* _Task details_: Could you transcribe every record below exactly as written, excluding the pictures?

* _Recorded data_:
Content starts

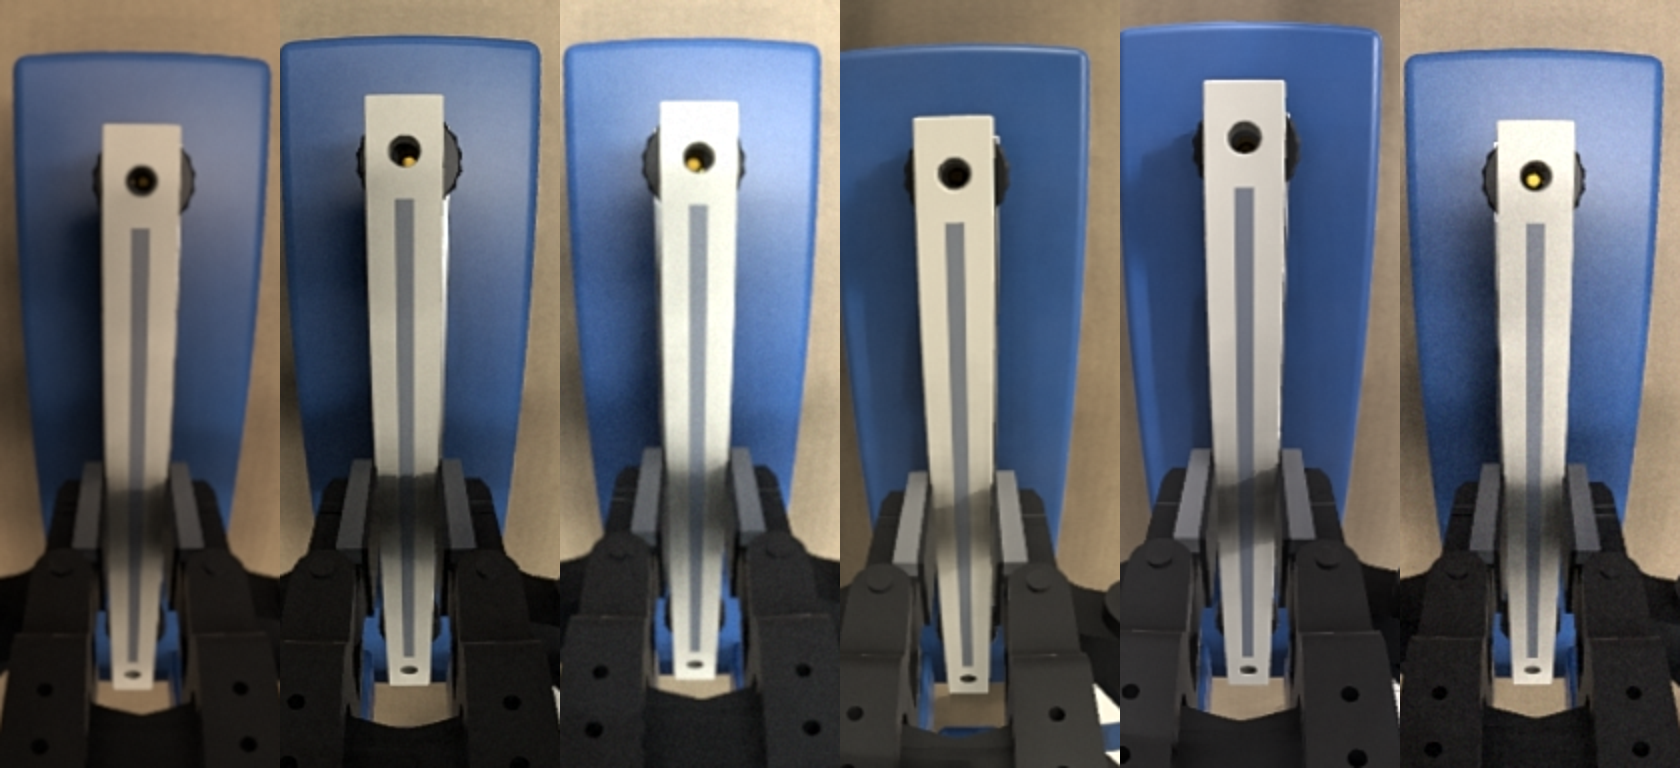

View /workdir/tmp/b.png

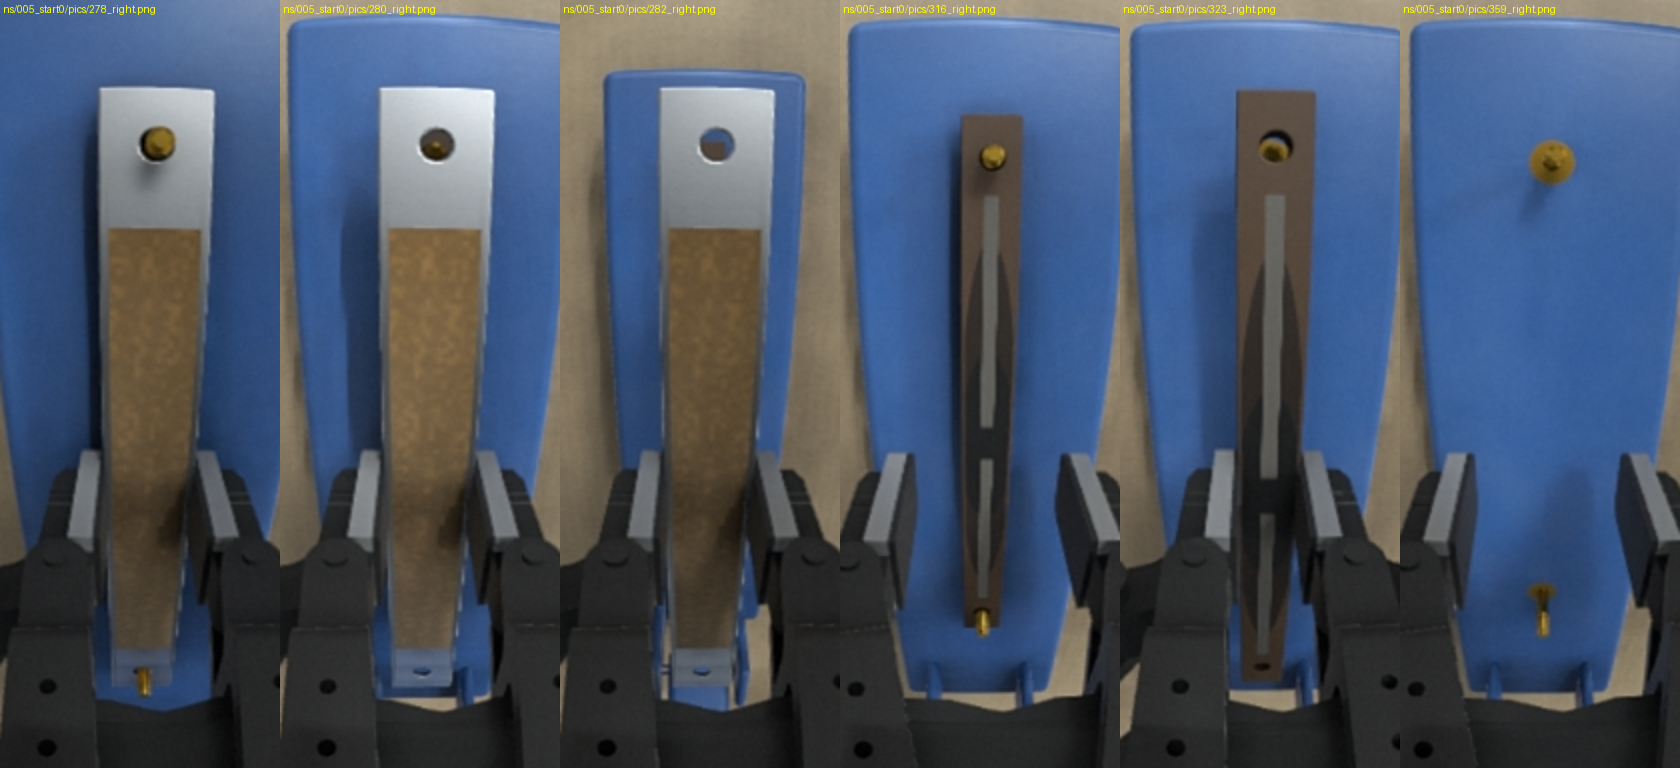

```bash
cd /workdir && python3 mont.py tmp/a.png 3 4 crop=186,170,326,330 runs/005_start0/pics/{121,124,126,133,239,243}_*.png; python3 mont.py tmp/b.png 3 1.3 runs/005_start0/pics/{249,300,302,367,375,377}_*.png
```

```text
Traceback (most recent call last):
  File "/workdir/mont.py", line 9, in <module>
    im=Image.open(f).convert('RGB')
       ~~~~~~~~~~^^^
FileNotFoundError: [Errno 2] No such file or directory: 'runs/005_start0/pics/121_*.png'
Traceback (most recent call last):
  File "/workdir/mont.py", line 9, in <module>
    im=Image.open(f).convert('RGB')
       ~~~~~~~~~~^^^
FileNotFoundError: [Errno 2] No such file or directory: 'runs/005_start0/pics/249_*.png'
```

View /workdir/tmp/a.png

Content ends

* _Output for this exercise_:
View /workdir/tmp/b.png


```bash
cd /workdir && python3 mont.py tmp/a.png 3 4 crop=186,170,326,330 runs/005_start0/pics/{121,124,126,133,239,243}_*.png; python3 mont.py tmp/b.png 3 1.3 runs/005_start0/pics/{249,300,302,367,375,377}_*.png
```

```text
Traceback (most recent call last):
  File "/workdir/mont.py", line 9, in <module>
    im=Image.open(f).convert('RGB')
       ~~~~~~~~~~^^^
FileNotFoundError: [Errno 2] No such file or directory: 'runs/005_start0/pics/121_*.png'
Traceback (most recent call last):
  File "/workdir/mont.py", line 9, in <module>
    im=Image.open(f).convert('RGB')
       ~~~~~~~~~~^^^
FileNotFoundError: [Errno 2] No such file or directory: 'runs/005_start0/pics/249_*.png'
```

View /workdir/tmp/a.png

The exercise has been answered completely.